Not everyone earns approval, either. Because its client base is an inherently risky group, FS Card must carefully vet potential borrowers.
“We look for trends, we look for indicators that might be hidden on the surface,” Blow said. “We are very much in a lending business though, and if we don’t do that well, we won’t be there. We can’t make bad decisions on the credit side.”
On the technical side, this entails behavior modeling analytics and machine learning to target the right customers. In practical terms, this means sorting out subprime borrowers who’ve turned the corner from those who remain mired with bad habits and lingering money problems.
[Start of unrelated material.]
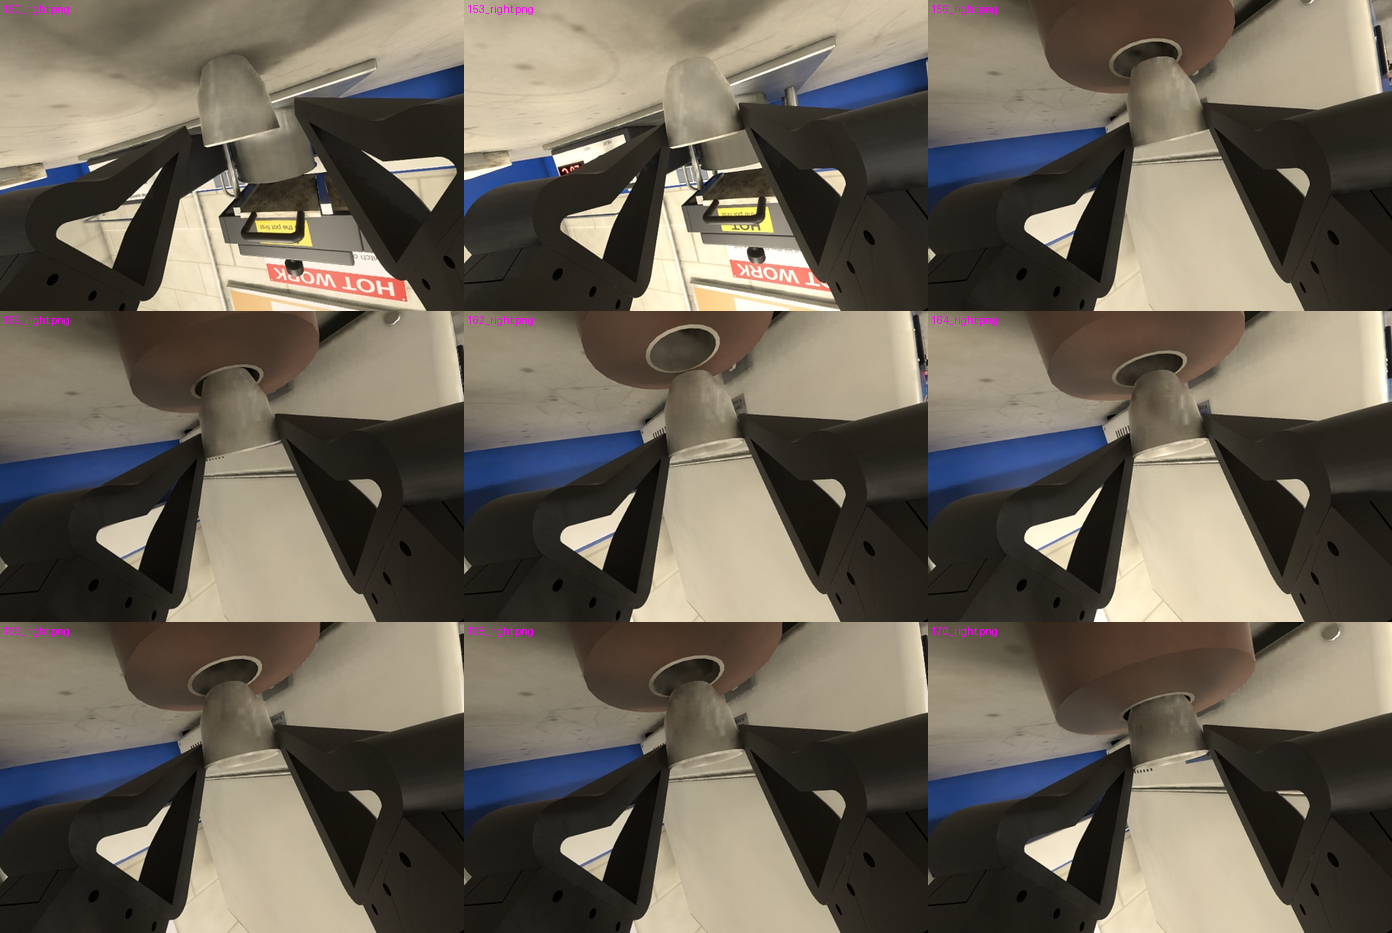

“Our goal is to enable customers to ‘Build’ and rebuild credit with our product, so we are looking for consumers to have issues in the rearview mirror,” Blow said. “Fresh issues, newly troubled credit, and/or growing indebtedness, those are red flags because it suggests the individual is not yet on the way up.”
In a year and a half on the market, the Build card has extended $25 million in credit to nearly 50,000 customers, according to Blow.
It’s a drop in the bucket, at this point, given the millions of Americans living with damaged credit scores. But the card’s portfolio is growing about 10% each month, and it could prove an indispensable tool in the future to help many of those people get their financial house in order.